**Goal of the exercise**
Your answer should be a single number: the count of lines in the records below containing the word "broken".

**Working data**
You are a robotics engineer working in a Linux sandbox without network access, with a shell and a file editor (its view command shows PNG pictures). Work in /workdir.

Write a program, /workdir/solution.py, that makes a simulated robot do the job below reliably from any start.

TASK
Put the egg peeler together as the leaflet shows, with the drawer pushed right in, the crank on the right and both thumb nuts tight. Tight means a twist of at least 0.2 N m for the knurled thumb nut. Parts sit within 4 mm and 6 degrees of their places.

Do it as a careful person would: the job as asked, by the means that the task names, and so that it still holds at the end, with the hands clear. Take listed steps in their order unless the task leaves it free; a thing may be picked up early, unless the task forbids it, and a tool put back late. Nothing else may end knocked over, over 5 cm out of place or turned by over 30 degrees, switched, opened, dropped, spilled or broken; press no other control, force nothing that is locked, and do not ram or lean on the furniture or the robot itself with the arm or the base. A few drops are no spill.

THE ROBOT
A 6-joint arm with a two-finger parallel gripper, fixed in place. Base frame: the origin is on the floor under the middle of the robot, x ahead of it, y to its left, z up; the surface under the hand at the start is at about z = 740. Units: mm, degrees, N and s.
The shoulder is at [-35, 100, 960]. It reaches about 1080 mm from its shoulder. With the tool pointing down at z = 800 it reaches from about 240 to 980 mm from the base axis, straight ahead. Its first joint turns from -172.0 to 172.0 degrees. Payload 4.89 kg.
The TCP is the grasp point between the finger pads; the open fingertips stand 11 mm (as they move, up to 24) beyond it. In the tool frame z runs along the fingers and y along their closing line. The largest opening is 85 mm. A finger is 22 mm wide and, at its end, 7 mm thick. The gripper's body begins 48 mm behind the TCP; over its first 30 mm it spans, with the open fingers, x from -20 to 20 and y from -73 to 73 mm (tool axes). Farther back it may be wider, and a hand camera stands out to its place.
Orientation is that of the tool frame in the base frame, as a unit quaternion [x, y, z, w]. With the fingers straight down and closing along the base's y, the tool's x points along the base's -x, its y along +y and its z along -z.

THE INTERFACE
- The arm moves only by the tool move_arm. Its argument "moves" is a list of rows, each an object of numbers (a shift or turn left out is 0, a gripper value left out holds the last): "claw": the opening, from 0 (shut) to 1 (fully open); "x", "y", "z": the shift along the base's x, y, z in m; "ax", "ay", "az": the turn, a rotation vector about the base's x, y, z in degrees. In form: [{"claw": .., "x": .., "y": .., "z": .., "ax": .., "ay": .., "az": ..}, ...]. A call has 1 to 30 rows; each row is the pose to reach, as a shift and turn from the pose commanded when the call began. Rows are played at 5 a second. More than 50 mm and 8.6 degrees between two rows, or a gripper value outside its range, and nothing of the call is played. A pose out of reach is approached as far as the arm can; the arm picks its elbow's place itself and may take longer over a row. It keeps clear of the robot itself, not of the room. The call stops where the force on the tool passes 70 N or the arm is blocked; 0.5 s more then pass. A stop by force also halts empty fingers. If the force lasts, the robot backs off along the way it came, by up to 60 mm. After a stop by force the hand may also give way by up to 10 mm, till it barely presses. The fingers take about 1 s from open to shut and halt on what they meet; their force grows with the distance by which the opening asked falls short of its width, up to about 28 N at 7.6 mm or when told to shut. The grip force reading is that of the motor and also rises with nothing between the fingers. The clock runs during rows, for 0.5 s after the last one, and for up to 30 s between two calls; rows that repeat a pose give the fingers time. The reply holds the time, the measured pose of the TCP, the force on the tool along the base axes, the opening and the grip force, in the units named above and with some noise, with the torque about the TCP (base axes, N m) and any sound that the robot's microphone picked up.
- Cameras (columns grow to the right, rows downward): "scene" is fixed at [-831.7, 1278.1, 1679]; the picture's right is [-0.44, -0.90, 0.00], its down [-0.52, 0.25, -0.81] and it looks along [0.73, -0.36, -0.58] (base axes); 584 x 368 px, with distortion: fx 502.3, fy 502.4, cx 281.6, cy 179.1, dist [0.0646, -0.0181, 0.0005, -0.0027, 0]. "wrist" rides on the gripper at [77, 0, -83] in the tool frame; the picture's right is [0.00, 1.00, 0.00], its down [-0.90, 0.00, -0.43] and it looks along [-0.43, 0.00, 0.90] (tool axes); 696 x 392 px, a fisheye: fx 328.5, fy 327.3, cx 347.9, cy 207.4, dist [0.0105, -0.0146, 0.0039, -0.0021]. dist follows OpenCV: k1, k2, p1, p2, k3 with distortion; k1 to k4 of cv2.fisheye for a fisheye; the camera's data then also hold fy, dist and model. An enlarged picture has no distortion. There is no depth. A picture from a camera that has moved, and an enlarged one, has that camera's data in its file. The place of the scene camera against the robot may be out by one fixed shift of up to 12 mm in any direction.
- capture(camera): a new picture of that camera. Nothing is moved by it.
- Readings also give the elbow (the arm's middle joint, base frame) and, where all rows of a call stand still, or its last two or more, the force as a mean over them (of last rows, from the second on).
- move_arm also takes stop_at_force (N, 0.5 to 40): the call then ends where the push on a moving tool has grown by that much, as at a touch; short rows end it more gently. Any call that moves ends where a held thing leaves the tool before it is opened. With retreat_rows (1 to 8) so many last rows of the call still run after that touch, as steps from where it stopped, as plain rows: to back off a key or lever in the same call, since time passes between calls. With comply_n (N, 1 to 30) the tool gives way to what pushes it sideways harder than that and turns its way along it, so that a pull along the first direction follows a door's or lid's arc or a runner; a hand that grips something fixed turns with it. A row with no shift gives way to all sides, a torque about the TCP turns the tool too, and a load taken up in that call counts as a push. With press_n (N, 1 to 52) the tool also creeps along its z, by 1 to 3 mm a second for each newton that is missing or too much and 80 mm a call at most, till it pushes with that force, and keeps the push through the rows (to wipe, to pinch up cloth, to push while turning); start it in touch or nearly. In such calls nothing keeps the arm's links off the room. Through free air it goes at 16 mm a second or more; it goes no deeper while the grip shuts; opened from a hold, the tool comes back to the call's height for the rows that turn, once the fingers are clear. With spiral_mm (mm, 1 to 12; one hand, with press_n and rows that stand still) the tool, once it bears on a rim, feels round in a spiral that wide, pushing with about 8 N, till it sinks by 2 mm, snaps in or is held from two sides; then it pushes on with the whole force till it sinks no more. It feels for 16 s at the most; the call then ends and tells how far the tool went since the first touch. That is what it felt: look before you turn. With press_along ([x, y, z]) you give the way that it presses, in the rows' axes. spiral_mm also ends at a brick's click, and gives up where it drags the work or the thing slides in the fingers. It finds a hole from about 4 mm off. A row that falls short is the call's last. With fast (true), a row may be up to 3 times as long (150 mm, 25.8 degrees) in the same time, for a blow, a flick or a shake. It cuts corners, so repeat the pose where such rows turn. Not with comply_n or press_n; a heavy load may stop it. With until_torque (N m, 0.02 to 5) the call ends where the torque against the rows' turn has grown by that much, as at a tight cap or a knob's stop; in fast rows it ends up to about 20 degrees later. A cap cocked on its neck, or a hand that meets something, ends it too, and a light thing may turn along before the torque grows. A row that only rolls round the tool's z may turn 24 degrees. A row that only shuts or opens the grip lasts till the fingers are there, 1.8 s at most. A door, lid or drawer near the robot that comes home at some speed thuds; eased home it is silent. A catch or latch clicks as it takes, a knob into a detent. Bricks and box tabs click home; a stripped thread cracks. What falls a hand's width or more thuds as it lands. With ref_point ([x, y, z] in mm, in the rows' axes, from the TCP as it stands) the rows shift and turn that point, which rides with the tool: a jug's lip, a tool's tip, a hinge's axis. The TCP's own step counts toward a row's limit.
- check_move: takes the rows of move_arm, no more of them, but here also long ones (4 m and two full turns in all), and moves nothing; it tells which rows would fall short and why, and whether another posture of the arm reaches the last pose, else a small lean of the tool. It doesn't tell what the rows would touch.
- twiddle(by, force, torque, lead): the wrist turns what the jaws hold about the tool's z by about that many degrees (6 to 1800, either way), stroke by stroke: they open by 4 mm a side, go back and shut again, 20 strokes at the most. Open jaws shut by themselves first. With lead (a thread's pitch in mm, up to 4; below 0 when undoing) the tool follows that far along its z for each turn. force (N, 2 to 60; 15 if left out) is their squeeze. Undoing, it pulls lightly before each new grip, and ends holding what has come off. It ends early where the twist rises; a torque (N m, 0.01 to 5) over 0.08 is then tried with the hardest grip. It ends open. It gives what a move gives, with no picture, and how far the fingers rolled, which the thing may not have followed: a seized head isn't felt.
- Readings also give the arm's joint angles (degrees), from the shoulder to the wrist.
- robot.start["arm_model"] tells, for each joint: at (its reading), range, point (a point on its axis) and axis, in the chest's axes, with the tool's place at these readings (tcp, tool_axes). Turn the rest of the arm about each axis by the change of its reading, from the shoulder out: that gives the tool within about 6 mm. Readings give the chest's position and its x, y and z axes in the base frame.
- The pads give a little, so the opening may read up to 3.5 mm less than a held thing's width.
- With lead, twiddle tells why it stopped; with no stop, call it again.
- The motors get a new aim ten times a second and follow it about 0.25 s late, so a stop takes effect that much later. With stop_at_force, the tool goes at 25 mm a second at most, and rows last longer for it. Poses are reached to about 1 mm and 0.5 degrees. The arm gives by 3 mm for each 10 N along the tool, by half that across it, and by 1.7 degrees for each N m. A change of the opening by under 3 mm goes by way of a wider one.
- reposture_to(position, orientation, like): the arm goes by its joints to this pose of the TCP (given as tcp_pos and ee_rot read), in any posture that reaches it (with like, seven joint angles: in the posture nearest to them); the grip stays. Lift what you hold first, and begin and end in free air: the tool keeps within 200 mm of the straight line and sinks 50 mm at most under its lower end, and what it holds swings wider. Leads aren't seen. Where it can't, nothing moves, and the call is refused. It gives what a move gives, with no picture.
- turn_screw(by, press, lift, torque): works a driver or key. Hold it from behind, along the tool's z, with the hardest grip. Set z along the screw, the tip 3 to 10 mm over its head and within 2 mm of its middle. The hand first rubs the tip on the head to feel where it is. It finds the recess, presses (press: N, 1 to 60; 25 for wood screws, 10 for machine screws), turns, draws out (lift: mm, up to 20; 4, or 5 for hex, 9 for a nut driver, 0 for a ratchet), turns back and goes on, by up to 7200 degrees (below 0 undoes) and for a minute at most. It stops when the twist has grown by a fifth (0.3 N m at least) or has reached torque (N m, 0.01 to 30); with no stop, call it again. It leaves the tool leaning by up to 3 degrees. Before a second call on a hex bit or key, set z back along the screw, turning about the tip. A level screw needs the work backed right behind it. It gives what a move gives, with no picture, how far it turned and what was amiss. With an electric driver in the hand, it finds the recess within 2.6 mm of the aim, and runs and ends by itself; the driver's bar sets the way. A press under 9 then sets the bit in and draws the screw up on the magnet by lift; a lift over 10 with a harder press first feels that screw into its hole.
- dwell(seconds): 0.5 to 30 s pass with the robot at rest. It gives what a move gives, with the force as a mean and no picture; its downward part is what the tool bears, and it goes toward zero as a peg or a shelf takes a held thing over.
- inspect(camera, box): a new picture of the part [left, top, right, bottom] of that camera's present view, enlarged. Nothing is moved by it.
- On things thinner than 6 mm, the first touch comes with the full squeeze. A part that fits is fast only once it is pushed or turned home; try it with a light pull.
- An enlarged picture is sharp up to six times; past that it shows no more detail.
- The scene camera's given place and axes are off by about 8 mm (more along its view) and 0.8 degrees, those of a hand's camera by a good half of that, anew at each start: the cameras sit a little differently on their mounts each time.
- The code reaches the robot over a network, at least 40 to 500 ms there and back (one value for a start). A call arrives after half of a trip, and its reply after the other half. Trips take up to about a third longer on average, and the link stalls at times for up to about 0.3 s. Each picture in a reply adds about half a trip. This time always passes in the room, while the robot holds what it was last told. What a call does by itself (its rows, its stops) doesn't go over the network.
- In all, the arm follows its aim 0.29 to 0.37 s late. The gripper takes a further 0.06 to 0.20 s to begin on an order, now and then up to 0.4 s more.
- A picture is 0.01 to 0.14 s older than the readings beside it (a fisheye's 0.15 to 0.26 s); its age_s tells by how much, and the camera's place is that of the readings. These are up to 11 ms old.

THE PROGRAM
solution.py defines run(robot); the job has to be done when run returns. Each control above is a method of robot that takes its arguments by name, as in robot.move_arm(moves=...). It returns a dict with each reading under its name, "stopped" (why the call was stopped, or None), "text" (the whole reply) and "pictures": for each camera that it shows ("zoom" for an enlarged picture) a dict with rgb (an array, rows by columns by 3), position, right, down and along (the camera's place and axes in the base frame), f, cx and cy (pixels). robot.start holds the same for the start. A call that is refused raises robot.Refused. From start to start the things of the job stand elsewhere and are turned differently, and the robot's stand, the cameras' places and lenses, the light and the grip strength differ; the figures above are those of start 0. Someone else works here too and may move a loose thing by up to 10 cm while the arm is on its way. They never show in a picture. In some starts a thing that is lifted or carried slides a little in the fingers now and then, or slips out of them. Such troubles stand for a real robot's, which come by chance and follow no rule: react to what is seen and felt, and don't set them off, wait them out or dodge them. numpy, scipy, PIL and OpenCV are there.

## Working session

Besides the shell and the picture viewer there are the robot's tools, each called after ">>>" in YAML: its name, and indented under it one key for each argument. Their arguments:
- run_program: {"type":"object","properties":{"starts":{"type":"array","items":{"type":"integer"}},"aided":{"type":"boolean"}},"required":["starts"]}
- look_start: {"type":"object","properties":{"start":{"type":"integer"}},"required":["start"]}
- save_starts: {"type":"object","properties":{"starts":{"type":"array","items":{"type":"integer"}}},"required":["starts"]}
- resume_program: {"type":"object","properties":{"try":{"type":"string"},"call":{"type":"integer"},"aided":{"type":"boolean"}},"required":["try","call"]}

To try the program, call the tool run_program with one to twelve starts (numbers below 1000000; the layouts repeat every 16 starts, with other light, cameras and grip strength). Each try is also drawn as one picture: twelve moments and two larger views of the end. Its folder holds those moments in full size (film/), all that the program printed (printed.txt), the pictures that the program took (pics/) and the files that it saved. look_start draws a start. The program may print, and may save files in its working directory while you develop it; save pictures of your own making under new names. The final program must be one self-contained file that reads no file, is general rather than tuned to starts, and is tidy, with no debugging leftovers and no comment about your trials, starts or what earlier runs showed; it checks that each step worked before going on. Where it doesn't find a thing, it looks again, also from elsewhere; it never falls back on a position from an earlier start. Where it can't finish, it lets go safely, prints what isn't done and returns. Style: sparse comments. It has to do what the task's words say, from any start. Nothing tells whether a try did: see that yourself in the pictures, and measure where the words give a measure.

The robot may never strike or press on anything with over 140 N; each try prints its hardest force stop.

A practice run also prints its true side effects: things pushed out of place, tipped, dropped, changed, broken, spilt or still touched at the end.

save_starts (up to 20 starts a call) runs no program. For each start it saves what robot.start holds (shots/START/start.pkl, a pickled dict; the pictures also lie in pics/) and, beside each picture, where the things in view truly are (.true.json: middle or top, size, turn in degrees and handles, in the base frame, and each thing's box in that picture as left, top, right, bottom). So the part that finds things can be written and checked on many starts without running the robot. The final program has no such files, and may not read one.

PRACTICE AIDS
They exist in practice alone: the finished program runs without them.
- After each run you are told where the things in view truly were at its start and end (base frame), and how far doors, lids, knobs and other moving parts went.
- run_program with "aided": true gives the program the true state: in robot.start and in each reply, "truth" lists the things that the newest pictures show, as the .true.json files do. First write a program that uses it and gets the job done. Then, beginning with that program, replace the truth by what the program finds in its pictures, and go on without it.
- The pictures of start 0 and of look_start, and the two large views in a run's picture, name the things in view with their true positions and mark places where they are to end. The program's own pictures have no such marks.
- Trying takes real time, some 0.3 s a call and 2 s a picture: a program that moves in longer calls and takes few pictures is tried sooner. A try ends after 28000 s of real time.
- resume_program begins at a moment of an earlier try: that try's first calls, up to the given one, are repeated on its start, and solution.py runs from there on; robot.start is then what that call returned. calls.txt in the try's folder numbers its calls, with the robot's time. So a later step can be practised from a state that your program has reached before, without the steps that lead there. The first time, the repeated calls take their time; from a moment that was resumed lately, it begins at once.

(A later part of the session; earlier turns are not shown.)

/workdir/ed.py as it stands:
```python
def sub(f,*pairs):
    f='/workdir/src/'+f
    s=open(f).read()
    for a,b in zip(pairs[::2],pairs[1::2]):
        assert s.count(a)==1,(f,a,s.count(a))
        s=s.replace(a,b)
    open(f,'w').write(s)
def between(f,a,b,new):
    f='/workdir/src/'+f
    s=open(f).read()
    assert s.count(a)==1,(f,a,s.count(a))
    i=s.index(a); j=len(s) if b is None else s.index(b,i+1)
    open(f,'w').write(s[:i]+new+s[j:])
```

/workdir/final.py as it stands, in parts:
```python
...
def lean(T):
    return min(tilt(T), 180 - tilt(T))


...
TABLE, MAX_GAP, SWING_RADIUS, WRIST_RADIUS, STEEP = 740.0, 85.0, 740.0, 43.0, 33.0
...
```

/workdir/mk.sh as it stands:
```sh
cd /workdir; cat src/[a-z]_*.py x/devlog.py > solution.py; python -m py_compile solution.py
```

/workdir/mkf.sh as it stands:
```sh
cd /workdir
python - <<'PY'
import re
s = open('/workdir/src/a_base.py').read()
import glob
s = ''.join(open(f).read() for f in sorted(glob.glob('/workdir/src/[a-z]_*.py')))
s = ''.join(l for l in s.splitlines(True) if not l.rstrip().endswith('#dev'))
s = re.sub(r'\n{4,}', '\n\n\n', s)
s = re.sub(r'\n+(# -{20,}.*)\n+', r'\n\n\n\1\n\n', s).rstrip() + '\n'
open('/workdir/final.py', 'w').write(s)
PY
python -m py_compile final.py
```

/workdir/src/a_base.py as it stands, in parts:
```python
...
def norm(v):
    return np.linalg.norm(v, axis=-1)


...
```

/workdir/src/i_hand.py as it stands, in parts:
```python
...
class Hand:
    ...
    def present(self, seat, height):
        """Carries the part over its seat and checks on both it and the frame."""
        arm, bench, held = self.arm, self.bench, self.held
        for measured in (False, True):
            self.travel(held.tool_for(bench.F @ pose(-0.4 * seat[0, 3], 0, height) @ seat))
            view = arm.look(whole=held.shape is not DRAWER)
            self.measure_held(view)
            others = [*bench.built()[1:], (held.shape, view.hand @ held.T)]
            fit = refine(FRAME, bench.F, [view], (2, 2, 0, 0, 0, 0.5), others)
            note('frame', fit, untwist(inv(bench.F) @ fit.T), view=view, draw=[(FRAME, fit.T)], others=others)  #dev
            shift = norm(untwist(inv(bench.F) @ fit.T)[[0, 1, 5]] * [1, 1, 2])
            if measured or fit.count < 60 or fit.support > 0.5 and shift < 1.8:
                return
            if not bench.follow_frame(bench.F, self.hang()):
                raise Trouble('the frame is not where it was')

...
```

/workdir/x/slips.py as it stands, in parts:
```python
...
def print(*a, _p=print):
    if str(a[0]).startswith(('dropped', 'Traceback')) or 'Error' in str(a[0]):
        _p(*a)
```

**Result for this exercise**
2